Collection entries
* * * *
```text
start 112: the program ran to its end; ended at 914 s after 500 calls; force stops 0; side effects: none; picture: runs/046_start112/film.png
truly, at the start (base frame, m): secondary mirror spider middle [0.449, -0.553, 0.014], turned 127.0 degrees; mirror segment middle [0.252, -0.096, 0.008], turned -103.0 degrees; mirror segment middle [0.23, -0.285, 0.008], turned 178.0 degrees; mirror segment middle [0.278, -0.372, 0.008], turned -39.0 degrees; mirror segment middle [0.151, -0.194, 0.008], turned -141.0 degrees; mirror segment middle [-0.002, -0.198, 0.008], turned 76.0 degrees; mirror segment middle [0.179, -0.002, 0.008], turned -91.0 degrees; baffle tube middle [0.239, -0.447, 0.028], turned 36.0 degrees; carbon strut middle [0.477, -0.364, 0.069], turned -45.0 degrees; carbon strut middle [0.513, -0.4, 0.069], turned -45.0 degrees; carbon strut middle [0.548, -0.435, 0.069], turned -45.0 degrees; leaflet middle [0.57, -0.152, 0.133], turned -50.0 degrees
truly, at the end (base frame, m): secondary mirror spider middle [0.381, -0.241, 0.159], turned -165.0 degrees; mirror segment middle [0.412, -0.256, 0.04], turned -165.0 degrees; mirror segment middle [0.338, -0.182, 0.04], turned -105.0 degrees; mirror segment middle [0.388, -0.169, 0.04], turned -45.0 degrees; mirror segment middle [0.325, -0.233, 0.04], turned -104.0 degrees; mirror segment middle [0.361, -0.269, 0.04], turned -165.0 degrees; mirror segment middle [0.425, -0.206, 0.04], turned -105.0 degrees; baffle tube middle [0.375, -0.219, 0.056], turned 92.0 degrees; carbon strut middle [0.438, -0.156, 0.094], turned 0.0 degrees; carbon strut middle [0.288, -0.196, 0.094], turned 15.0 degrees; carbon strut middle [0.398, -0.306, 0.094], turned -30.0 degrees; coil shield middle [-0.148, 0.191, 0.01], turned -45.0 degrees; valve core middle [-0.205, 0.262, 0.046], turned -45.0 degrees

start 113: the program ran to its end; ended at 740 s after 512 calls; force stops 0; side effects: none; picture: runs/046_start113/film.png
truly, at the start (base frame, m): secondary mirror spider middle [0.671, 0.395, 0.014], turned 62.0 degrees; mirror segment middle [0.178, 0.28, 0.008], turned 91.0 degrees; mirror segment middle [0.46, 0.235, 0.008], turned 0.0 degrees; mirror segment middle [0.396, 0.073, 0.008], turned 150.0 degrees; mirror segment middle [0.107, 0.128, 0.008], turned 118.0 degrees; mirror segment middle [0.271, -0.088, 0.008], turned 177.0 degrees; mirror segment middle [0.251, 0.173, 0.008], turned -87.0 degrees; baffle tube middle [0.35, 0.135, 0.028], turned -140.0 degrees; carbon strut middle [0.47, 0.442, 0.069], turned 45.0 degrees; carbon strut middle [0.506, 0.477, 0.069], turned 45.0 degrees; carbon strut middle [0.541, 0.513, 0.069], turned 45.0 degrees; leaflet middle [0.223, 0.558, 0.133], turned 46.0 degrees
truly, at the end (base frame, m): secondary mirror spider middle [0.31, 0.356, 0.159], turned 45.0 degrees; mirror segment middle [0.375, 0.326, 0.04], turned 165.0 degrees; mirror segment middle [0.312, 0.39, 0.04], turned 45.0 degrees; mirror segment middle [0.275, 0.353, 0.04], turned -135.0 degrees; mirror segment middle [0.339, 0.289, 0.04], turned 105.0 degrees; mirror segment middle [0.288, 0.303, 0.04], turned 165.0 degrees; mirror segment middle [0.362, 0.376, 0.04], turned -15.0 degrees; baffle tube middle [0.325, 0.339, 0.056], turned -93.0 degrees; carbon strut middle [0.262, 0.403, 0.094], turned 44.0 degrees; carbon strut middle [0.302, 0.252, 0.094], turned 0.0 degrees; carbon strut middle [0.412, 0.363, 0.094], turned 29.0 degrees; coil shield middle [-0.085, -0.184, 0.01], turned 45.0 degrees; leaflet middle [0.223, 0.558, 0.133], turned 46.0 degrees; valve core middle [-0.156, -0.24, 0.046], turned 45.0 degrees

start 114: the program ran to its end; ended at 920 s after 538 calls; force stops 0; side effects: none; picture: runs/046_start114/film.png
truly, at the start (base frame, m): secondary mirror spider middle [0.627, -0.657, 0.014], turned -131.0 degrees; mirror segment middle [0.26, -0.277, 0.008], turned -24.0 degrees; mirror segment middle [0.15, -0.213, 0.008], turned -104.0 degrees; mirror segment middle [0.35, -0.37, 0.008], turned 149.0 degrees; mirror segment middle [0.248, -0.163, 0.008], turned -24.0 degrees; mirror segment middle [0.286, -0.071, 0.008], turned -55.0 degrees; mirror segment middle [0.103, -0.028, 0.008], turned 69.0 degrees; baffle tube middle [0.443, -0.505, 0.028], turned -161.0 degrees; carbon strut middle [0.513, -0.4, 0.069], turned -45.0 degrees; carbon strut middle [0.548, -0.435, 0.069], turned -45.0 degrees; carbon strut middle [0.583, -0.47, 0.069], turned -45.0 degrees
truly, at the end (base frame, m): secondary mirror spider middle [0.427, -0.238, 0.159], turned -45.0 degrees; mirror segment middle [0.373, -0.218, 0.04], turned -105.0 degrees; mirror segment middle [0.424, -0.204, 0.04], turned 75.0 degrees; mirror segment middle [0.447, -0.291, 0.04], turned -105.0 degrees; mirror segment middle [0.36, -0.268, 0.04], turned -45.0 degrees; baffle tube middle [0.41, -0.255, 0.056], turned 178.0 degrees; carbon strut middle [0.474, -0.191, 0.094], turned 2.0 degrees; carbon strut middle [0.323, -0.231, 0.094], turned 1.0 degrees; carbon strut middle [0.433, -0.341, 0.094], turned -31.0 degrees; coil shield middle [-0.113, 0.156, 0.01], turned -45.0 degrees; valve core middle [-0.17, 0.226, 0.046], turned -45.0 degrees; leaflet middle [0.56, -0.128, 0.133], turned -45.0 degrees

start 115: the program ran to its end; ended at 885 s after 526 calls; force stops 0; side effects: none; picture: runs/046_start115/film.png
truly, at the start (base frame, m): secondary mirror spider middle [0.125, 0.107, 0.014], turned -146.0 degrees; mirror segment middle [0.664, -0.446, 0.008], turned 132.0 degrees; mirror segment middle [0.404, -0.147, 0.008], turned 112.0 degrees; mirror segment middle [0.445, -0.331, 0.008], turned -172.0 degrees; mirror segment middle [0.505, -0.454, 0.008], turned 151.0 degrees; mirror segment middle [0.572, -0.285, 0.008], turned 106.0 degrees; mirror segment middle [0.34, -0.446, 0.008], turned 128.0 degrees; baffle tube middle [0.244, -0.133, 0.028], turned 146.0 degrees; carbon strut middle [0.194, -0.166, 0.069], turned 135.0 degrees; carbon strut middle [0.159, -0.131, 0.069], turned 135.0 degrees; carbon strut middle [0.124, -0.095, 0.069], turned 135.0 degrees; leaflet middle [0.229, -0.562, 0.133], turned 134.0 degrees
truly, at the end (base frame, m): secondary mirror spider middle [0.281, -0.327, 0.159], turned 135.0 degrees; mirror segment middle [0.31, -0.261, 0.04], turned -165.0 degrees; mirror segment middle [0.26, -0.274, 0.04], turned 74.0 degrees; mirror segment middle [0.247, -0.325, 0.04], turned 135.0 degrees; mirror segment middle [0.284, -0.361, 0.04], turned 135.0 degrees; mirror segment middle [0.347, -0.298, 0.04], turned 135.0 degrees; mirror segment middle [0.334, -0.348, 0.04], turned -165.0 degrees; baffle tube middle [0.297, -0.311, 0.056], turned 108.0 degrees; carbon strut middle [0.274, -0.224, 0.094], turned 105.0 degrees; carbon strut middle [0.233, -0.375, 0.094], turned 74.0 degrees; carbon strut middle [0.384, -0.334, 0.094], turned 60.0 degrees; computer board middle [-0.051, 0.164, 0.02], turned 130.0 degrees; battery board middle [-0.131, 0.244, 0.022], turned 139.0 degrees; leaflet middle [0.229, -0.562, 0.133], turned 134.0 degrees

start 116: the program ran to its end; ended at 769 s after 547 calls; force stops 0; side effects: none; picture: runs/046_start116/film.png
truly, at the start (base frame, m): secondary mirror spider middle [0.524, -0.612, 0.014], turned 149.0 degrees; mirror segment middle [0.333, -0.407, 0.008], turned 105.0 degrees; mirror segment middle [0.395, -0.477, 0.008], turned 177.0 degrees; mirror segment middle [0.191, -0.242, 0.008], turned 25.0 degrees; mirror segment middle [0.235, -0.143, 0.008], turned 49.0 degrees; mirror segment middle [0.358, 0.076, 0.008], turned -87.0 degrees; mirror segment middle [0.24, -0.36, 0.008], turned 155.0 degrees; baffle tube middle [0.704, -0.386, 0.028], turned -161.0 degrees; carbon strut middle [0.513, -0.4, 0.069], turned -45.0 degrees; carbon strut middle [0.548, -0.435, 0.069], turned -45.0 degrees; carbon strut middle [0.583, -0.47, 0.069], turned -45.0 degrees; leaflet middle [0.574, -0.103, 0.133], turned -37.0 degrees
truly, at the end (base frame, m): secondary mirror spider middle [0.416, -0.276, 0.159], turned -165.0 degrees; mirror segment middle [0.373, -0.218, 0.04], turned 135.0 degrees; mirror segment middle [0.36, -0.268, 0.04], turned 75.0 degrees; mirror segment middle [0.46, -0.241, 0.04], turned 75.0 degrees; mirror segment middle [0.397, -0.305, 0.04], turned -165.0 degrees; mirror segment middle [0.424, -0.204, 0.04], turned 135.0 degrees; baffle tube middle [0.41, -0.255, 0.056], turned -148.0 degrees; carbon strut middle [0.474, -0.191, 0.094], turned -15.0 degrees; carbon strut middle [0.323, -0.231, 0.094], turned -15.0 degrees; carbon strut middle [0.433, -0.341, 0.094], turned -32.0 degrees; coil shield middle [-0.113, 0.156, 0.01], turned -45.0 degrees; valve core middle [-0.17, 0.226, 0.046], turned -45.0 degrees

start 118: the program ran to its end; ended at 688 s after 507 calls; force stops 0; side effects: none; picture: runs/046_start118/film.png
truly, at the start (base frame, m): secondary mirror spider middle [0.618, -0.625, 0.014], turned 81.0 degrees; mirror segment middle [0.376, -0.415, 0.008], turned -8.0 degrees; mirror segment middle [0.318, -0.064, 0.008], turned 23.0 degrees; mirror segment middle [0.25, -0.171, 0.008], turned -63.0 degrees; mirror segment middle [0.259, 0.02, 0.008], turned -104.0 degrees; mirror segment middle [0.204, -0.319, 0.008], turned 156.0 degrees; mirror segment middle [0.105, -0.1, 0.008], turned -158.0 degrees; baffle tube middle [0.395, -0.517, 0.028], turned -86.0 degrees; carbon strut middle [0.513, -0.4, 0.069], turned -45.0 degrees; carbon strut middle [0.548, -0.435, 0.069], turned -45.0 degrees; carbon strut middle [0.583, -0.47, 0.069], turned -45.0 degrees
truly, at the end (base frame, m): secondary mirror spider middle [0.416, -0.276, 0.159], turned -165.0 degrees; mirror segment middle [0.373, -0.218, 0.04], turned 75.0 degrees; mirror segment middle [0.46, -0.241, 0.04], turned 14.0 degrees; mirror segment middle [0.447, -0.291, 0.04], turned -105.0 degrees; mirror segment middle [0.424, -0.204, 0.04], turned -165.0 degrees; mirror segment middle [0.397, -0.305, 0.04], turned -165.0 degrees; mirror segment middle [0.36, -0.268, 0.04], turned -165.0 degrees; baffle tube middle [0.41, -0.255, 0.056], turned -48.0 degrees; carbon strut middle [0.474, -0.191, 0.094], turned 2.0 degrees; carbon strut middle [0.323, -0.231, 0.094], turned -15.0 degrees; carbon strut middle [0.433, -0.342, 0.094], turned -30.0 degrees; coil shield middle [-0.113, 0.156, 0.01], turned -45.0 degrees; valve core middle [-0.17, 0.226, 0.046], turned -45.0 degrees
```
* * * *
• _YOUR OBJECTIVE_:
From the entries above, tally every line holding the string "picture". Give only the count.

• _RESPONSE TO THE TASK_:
6